Today or should i say Now, my burden is off for the day since my presentation preparation is done for tomolo. now i’m just here to kill off the time.

Have to specially mention here that one person was somehow disappointed wit i’ve said today. when asked do i treat that person as a good fren, i bluntly said otherwise. the term reflects such great responsibility for me when i myself unsure of achieving or keeping it. i rather let my action do the talking then making verbal comments about it.

Oh ya, finally i was able to get hold of this person whom i for so long din do catch up wit. nothing much of the info i got from the respond. was abit different from last time though. maybe some bad things i’ve done before to that person. regret??? maybe and maybe not.
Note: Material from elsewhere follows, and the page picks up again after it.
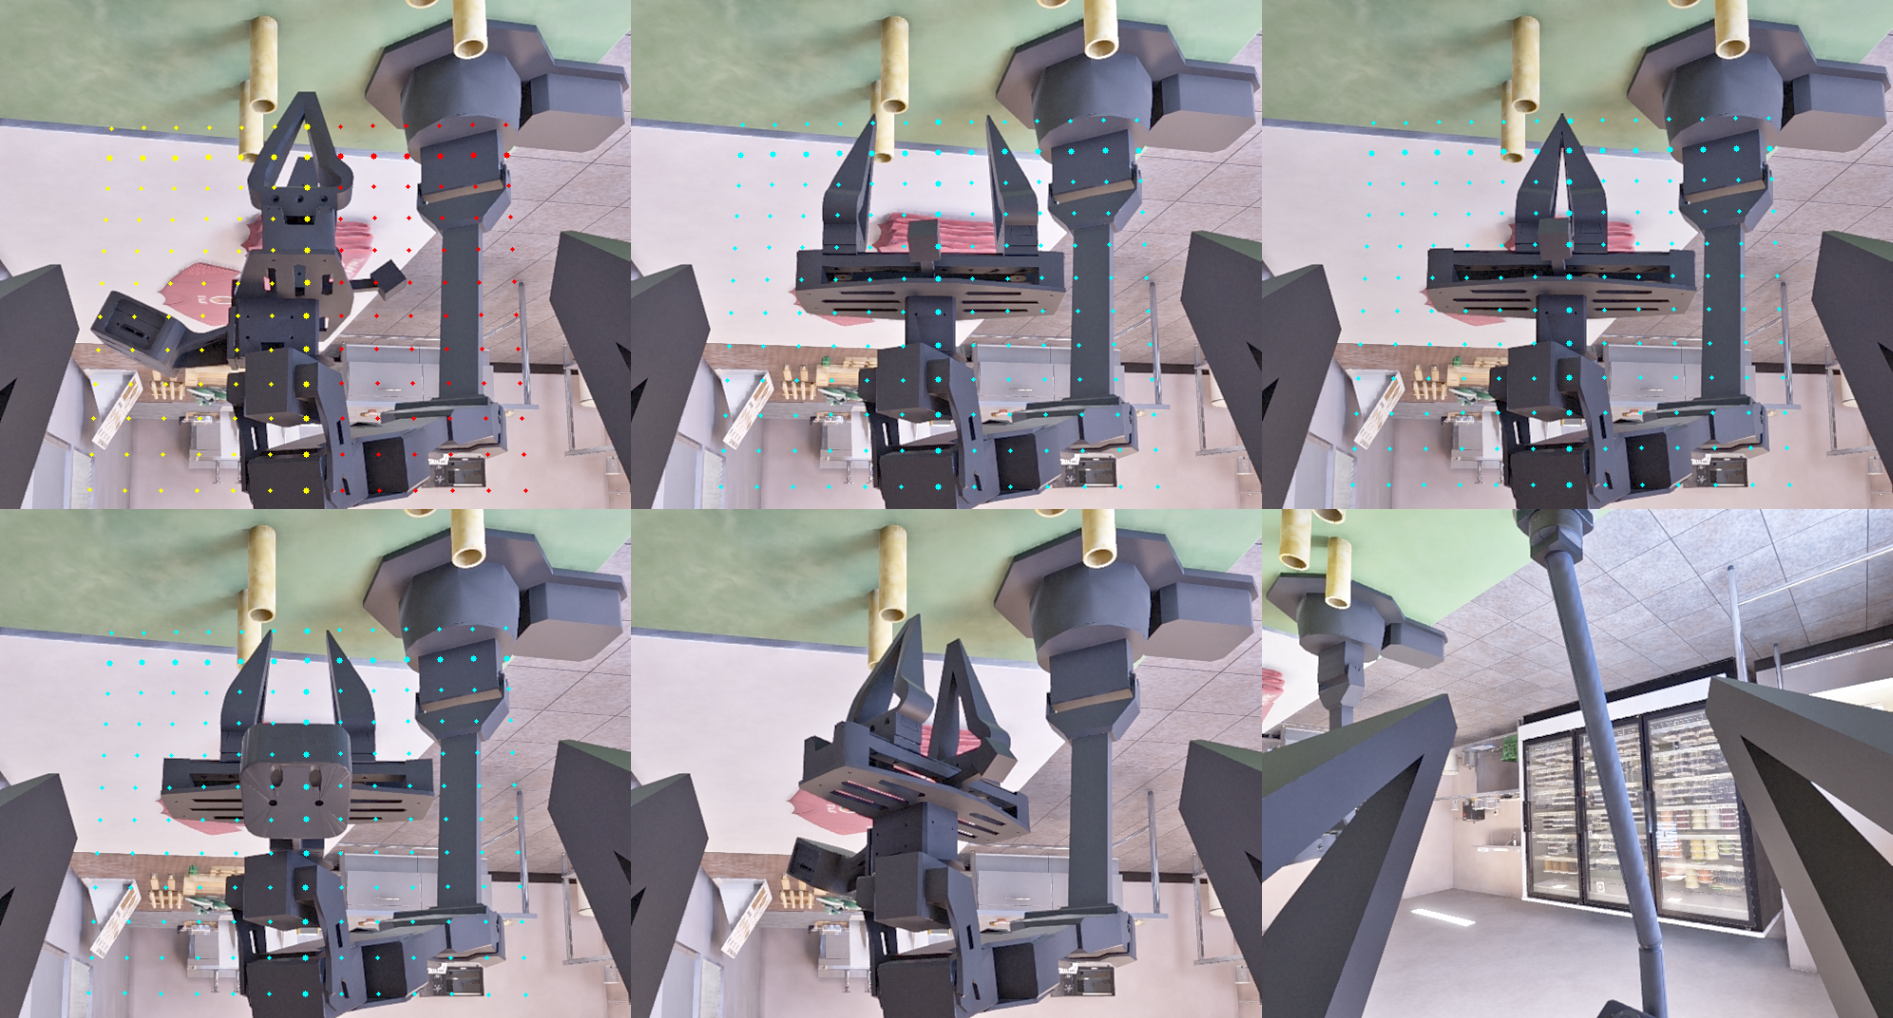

I’m still in the verge of searching my lost ‘heart’ (mind you it’s not physically!) all this while. or in other words, my ‘heart’ has become a solid hard rock. so, can say i’m trying to defrost it but not sure how long it’ll take.

Well, before going just wanna share this pic taken from nick. it was taken from yesterday’s church service.

Img_8177_1

Left to right: Daniel, Ezra, me, Kenaidy, Adrian, Hywell, Justin

Over the moon…

Thursday, April 26th, 2007

Praise the Lord! for today i received my result on my test which was held last week. din expect to get a better mark than predicted anyway cos i did have alot of careless mistakes in that paper. i still remember the night before the paper, there was a shutdown of current in my house. thank God that Hywell was at home that wed nite and i was able to go to his house and study (not really study i should say…). i left his house around 12 something back to my home and dozed off abit later after that.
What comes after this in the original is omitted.